Half Forrest Gump, half Taxi Driver, the play has us follow the feeble-minded Mij (Michael Wolfe), who is trying to cope on his own after the death of his beloved mother- he's in his 30s, a virgin, never had a full-time job... When a beautiful Puerto Rican cashier (Shelly Molad) turns him down for a date, he develops a grudge against her boyfriend Carlos (Ivan Goris), which then, thanks to tutoring-in-life from Sal (Ralph McCain), his partner in his new job of late-night sanitation, begins to turn into outright xenophobia, beginning a tragically ineffectual crusade against all the elements that he thinks are ruining his beloved Bainbridge Avenue (i.e. Puerto Ricans). And along the way, a drunken Mij sees visions of a banshee. The play is unflinching and painful in its examination of the tragedy of neophobia and racism. It's a difficult play to watch at times, as Mij makes bad decision after bad decision. Anyone for whom racial epithets are triggering might also want to skip this one.
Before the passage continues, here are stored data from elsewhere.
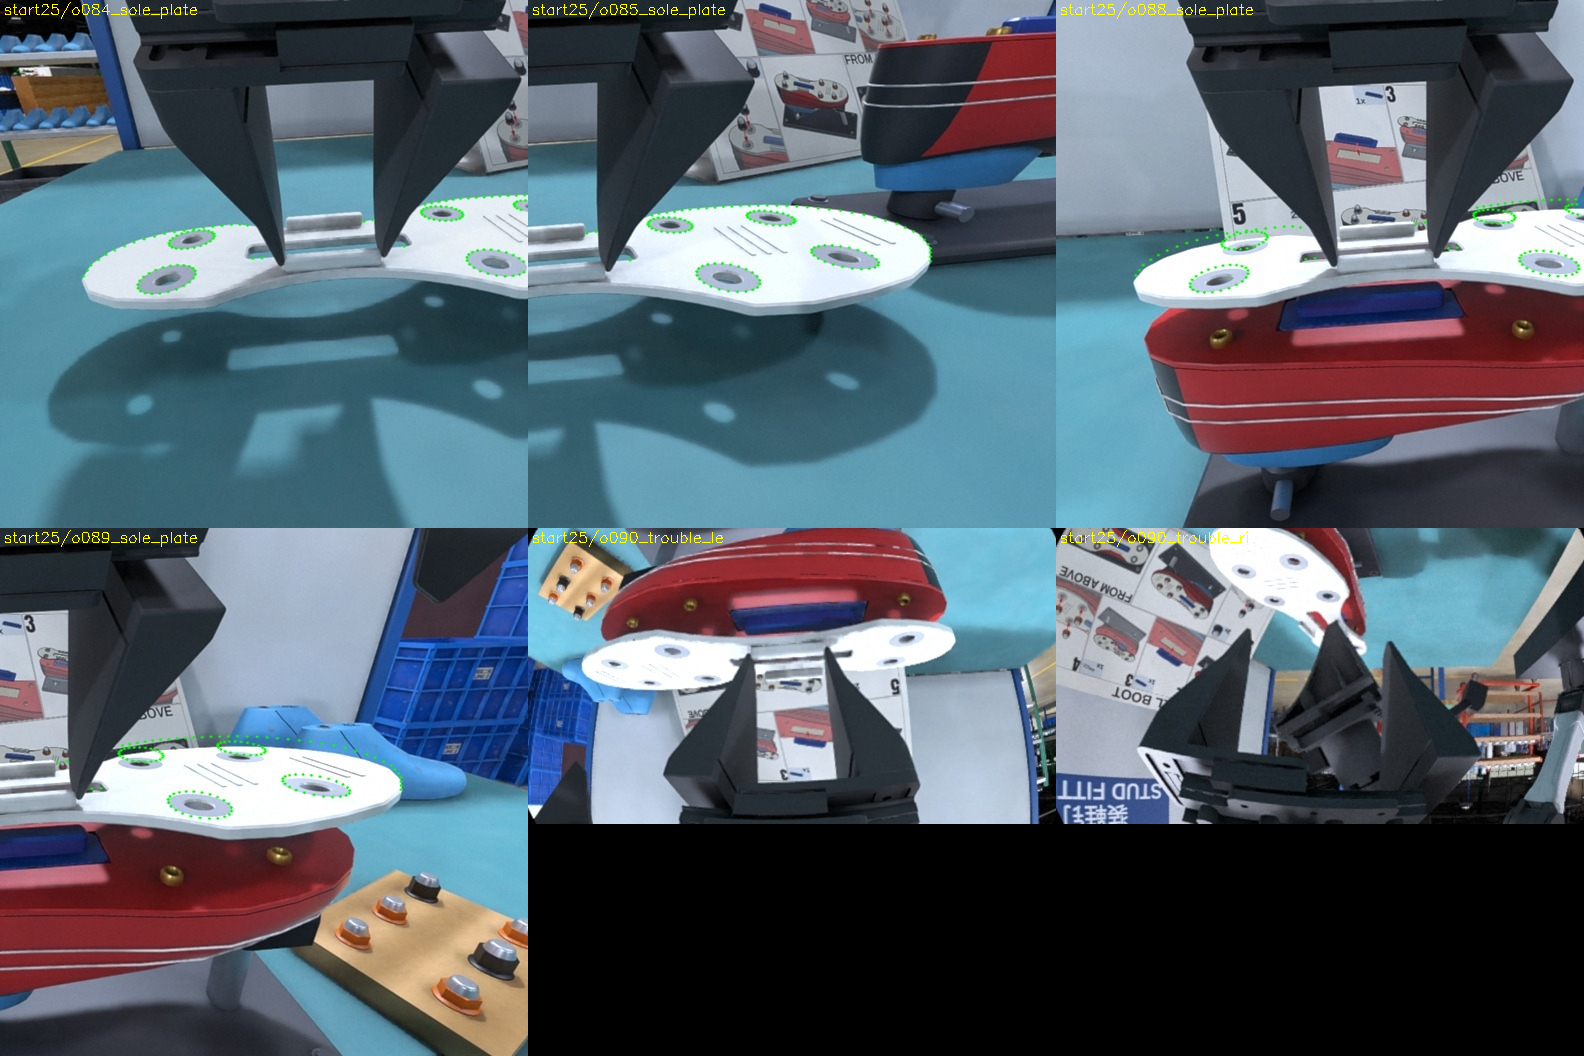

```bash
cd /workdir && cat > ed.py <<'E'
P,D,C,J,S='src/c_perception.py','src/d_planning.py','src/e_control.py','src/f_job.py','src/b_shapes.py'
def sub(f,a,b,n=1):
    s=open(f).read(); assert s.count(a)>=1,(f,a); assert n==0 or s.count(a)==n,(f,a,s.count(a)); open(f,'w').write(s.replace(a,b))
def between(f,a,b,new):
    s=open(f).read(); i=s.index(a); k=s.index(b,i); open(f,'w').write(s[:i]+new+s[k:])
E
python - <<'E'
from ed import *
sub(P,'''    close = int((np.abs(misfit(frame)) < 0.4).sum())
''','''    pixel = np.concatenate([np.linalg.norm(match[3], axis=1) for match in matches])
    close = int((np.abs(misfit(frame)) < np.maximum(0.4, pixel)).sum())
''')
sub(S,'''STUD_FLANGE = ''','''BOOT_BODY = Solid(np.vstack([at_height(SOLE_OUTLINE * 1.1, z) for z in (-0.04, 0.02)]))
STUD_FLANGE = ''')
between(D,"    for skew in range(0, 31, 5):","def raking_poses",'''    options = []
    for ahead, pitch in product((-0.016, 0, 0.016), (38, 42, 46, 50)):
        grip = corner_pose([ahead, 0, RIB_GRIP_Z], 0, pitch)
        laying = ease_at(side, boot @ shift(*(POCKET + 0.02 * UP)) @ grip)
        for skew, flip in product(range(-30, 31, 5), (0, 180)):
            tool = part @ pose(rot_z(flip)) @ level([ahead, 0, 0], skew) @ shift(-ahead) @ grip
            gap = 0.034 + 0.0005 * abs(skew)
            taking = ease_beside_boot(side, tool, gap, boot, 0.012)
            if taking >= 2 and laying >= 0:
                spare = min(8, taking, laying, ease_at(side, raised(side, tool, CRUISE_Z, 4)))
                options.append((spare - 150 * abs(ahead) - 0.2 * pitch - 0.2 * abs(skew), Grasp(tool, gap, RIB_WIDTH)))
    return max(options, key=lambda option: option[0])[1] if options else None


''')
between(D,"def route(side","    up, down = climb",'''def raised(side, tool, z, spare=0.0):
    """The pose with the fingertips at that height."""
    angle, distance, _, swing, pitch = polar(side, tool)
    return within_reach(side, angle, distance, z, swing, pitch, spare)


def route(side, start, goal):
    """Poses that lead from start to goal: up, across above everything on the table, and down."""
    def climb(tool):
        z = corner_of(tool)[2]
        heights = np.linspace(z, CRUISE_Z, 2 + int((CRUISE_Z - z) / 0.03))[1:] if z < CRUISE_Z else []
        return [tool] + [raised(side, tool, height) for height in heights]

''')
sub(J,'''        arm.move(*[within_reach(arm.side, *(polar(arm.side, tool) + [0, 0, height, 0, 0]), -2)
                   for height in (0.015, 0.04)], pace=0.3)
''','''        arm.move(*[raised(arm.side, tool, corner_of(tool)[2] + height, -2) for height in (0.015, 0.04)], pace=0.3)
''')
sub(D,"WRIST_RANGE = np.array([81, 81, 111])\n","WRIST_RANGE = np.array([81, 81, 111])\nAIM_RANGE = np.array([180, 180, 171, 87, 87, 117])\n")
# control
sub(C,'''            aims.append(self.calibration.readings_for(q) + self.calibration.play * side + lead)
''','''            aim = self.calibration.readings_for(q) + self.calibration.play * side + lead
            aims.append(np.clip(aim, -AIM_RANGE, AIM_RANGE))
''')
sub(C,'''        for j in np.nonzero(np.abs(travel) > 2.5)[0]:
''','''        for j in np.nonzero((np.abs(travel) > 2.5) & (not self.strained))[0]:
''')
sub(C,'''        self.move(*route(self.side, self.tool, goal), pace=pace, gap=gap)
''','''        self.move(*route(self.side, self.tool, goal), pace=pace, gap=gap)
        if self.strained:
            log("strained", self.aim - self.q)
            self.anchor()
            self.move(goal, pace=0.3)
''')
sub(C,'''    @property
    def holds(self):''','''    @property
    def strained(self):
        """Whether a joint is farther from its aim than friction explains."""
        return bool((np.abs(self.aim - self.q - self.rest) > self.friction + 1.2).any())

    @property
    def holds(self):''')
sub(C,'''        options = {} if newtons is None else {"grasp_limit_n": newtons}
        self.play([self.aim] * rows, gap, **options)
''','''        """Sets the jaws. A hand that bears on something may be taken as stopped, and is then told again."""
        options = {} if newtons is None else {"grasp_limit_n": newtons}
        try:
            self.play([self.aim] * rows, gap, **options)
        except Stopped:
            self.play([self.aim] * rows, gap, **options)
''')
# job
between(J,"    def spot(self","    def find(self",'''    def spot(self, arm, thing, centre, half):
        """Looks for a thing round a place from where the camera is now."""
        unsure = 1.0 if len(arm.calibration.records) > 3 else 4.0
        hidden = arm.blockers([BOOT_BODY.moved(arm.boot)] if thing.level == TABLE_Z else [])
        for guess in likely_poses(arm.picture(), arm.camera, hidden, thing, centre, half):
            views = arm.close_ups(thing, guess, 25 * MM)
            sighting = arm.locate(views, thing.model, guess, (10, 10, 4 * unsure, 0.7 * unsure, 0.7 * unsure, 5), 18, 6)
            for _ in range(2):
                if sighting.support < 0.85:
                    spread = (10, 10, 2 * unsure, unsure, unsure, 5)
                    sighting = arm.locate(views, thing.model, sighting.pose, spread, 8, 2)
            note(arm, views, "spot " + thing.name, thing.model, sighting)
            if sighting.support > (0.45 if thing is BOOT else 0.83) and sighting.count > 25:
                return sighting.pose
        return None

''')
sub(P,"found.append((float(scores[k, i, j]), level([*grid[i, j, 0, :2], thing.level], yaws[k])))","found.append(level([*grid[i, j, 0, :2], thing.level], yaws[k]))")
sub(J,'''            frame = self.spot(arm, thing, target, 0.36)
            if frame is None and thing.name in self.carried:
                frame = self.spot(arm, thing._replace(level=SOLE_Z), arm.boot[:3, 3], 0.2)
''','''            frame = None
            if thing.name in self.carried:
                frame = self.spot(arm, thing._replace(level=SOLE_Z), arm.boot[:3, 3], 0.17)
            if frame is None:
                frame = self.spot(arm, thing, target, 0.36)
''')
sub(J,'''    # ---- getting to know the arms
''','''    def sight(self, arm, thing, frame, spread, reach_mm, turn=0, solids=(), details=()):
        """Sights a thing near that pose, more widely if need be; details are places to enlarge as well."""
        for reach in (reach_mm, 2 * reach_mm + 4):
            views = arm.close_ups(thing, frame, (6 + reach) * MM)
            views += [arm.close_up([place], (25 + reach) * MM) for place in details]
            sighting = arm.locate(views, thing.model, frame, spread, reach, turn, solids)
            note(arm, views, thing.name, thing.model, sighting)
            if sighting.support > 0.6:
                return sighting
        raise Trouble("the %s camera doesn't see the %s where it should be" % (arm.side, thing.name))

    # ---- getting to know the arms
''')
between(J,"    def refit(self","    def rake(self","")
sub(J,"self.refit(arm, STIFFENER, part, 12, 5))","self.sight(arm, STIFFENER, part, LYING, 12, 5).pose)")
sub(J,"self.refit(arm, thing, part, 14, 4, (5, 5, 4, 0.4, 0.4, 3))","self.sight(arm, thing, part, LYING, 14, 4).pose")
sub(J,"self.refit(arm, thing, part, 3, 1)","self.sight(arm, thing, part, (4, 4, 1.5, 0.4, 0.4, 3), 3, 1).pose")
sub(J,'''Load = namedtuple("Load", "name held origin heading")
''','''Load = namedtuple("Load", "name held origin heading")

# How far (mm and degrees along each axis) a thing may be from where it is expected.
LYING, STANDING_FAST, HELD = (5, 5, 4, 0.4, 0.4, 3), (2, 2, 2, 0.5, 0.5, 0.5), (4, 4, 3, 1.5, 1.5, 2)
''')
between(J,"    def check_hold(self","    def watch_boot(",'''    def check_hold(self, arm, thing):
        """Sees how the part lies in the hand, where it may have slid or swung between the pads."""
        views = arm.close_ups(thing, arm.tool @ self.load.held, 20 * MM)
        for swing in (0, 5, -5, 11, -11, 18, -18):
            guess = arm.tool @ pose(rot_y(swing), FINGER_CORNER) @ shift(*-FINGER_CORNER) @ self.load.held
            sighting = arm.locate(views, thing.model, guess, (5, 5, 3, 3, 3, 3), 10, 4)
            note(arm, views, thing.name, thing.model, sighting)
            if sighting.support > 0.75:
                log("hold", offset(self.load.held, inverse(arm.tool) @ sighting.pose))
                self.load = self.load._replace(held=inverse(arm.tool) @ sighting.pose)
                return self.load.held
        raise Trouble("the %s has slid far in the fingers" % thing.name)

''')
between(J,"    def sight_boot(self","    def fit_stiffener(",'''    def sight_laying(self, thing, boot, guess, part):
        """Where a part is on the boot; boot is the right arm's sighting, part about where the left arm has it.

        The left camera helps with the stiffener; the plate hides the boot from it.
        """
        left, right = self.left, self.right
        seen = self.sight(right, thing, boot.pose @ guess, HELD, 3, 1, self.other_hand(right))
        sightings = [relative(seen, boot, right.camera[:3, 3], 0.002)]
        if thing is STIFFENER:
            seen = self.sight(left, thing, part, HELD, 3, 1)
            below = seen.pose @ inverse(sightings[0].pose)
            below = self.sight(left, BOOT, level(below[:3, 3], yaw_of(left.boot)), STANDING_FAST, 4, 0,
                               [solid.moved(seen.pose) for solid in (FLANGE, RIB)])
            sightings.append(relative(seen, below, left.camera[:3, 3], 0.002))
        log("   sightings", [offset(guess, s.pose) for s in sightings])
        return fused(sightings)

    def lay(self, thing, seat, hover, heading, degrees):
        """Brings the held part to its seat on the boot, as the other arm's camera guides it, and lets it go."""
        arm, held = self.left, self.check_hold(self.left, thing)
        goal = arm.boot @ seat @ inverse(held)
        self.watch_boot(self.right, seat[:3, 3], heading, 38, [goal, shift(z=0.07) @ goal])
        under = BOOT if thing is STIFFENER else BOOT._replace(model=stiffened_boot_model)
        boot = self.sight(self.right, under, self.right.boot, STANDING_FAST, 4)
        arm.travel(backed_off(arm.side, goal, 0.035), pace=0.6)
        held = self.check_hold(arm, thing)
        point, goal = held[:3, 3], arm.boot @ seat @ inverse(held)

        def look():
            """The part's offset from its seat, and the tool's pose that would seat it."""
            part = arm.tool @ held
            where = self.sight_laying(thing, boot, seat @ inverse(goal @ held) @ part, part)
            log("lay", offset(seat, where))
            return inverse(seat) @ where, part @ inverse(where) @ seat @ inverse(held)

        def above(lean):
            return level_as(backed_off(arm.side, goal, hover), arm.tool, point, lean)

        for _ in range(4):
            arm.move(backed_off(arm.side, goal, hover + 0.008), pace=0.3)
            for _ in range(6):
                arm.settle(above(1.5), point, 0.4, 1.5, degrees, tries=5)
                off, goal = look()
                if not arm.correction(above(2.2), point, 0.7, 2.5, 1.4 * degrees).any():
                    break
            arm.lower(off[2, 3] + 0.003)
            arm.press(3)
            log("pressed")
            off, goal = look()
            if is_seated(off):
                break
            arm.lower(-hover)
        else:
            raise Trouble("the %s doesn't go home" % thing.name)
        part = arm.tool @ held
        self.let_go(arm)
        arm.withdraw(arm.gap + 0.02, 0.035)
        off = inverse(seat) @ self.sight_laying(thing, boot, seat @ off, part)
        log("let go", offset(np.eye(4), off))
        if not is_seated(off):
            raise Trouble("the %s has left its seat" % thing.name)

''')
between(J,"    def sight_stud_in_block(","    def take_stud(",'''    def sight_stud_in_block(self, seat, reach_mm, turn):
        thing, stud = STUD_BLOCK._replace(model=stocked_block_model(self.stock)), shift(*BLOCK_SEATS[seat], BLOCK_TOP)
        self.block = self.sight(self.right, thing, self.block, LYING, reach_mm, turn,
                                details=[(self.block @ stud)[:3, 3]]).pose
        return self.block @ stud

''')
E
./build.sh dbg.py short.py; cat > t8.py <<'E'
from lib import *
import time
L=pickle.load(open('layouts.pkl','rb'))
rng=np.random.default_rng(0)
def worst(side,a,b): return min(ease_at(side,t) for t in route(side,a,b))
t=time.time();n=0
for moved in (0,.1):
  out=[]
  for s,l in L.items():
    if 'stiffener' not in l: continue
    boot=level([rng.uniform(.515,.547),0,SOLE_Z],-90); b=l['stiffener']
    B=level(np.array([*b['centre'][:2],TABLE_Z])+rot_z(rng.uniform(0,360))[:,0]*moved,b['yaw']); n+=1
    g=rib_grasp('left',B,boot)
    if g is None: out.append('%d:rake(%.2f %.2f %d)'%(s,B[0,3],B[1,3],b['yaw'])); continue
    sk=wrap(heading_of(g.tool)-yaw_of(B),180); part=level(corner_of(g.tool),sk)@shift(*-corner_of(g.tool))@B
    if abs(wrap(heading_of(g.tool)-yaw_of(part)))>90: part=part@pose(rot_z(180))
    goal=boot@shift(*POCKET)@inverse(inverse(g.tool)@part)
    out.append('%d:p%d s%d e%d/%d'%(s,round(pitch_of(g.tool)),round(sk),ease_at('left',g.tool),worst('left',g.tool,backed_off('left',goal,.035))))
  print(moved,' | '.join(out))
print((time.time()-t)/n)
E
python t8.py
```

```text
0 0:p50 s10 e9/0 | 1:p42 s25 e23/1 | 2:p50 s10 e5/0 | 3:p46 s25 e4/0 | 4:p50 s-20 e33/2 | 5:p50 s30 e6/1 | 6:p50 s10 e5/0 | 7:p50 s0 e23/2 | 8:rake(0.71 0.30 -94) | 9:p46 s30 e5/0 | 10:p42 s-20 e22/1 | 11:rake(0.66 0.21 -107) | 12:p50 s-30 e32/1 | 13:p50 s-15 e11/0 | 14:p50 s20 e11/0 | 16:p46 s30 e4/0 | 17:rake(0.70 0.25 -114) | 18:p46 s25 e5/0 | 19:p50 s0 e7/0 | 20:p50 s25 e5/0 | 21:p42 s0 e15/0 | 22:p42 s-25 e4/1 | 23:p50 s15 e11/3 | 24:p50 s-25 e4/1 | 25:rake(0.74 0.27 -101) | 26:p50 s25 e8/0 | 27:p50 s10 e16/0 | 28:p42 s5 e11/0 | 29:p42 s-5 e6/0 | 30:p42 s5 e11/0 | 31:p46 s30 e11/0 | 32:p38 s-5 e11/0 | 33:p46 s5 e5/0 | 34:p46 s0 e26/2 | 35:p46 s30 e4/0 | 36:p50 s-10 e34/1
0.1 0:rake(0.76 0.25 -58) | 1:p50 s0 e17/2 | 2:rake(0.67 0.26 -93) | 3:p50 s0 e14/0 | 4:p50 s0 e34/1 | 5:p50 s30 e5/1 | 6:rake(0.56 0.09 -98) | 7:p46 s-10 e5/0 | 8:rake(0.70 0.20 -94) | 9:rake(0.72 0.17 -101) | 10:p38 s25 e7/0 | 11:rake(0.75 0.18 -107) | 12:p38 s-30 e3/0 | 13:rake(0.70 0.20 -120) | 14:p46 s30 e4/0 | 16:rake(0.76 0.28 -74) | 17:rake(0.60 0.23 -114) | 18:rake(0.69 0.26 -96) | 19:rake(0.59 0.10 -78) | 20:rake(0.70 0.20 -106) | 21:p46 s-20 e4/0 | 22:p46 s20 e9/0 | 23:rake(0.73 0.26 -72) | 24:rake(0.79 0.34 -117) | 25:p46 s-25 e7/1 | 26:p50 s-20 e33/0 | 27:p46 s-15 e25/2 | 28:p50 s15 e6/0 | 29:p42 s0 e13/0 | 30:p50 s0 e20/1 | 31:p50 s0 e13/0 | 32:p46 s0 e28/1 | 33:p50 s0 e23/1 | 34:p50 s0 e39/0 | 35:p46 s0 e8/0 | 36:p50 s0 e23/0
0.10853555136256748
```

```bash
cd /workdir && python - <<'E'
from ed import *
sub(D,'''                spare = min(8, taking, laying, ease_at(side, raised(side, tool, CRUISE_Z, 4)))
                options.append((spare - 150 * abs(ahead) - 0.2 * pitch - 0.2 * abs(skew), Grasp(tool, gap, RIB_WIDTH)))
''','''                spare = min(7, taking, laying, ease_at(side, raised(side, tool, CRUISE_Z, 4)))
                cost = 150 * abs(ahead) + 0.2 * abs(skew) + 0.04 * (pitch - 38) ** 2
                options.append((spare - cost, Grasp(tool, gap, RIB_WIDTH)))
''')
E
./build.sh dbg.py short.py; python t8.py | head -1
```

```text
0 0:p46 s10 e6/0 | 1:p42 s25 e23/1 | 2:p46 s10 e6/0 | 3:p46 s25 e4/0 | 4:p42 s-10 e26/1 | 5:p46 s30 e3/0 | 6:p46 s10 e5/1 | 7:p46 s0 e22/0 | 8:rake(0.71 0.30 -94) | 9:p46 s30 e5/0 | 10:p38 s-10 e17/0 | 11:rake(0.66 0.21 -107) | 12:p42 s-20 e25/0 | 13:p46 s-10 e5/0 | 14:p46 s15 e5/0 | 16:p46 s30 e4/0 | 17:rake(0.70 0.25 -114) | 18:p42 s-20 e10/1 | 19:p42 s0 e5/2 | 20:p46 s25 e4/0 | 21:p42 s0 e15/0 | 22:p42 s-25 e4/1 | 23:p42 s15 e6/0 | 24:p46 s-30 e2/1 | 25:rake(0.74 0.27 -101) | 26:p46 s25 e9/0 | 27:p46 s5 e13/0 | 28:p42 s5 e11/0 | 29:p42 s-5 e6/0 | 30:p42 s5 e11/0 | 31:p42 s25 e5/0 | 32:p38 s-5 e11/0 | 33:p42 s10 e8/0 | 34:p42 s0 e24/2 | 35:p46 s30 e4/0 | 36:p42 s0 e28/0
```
Wolfe's bravura performance anchors the play solidly- with a nigh-constant marathon stream-of-consciousness narrative, it's almost a one-man-show that happens to have six other actors in it to bring the stories to life. His Mij is simultaneously appealing and appalling. The other performers acquit themselves well, the standouts being Molad and McCain.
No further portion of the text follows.